Özel Haber

Mersin KESK Dönem Sözcüsü Başkavak: “Hakem Kurulu zaten hükümet ağırlıklı”

Memur ve emekli zam oranları için görüşmelerin tıkanmasının ardından Kamu Görevlileri Hakem Kurulu’nun devreye girmesi bekleniyor. Hakem Kurulu sürecini ve memurların taleplerini Mersin KESK Dönem Sözcüsü Sevgi Başkavak ile konuştuk.

Abone Ol

Haber / Ceren Seyran İnan

Kamu İşveren Heyeti ile Memur-Sen arasındaki 8'inci Toplu Sözleşme görüşmelerinde uzlaşma sağlanamadı. Hükümetin milyonlarca memur ve memur emeklisi için verdiği teklifler sendikalar tarafından kabul görmezken tıkanan görüşmelerde Kamu Görevlileri Hakem Kurulu’nun devreye girmesi bekleniyor. Memur ve memur emeklilerinin 2026 ve 2027 zam oranlarına ilişkin son sözü Kamu Görevlileri Hakem Kurulu söyleyecek. Memur-Sen ise kurula başvuru yapmayacağını açıkladı. Oransal zam konusunda toplanacak olan 11 kişilik kurul, nihai kararda son sözü söyleyecek.
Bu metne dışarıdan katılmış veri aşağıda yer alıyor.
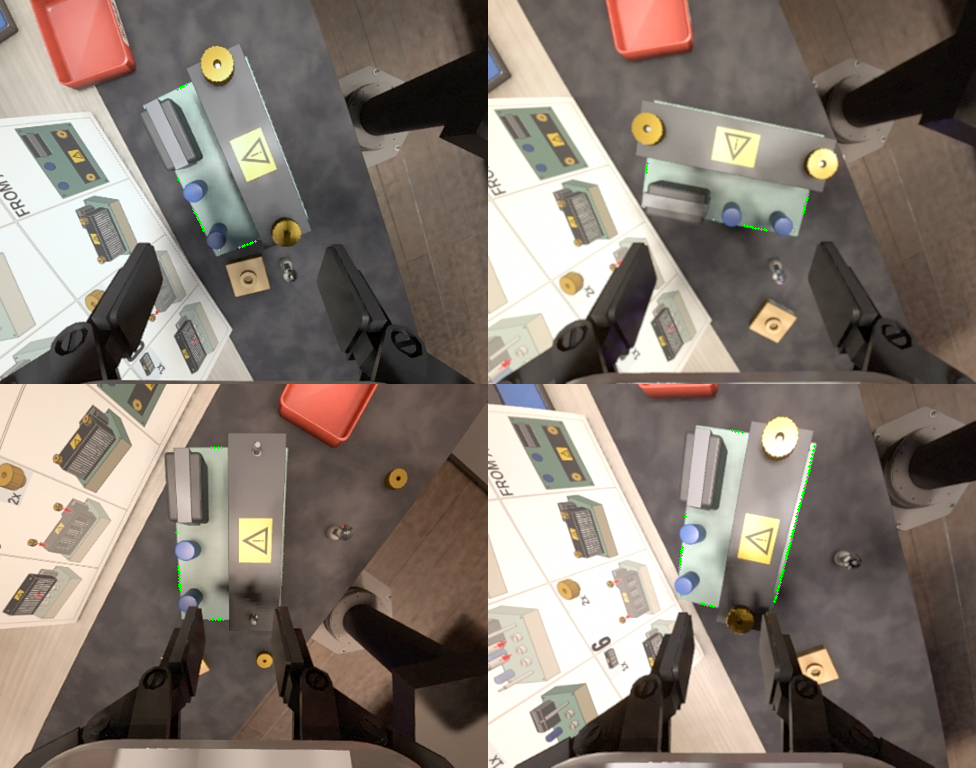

Sürecin kurula devredilmesini ve memurların taleplerini Mersin KESK Dönem Sözcüsü ve Sağlık ve Sosyal Hizmet Emekçileri Sendikası (SES) Mersin Şube Eşbaşkanı Sevgi Başkavak ile konuştuk.

“Kuruldan çıkacak sonucu şimdiden biliyoruz”

Son gelişmeleri ve durumun Hakem Kurulu’na devredilmesini değerlendiren Başkavak, “Sürecin tekrarlanması ve neredeyse her dönemde uyuşmazlıkla sonuçlanması bildiğiniz ama kabullenmediğimiz bir durum. Zaten son karar hükümete yakın kurul tarafından verilecekse, pazarlığın anlamı nedir? Bizler sağlık ve sosyal hizmet emekçileri olarak kuruldan çıkacak sonucu şimdiden biliyoruz aslında. Düşük zam ve hükümetten yana karar. Çünkü, Hakem Kurulu'nun tarafsızlığına, bağımsızlığına ilişkin endişelerimiz, inançsızlığımız önceki dönemlerden deneyimlerimizle netleşti. 11 üyeden oluşan kurulun 6’sı zaten doğrudan Cumhurbaşkanı tarafından atanıyor. Memur-Sen 2, Kamu-Sen 1 üye gönderiyor; son üye ise Memur-Sen’in önerdiği akademisyenler arasından yine Cumhurbaşkanı tarafından seçiliyor. Yani kurulun yapısı baştan hükümet ağırlıklı” dedi.

“Daha önce 3 kez devreye giren kurul, hükümet teklifini onayladı”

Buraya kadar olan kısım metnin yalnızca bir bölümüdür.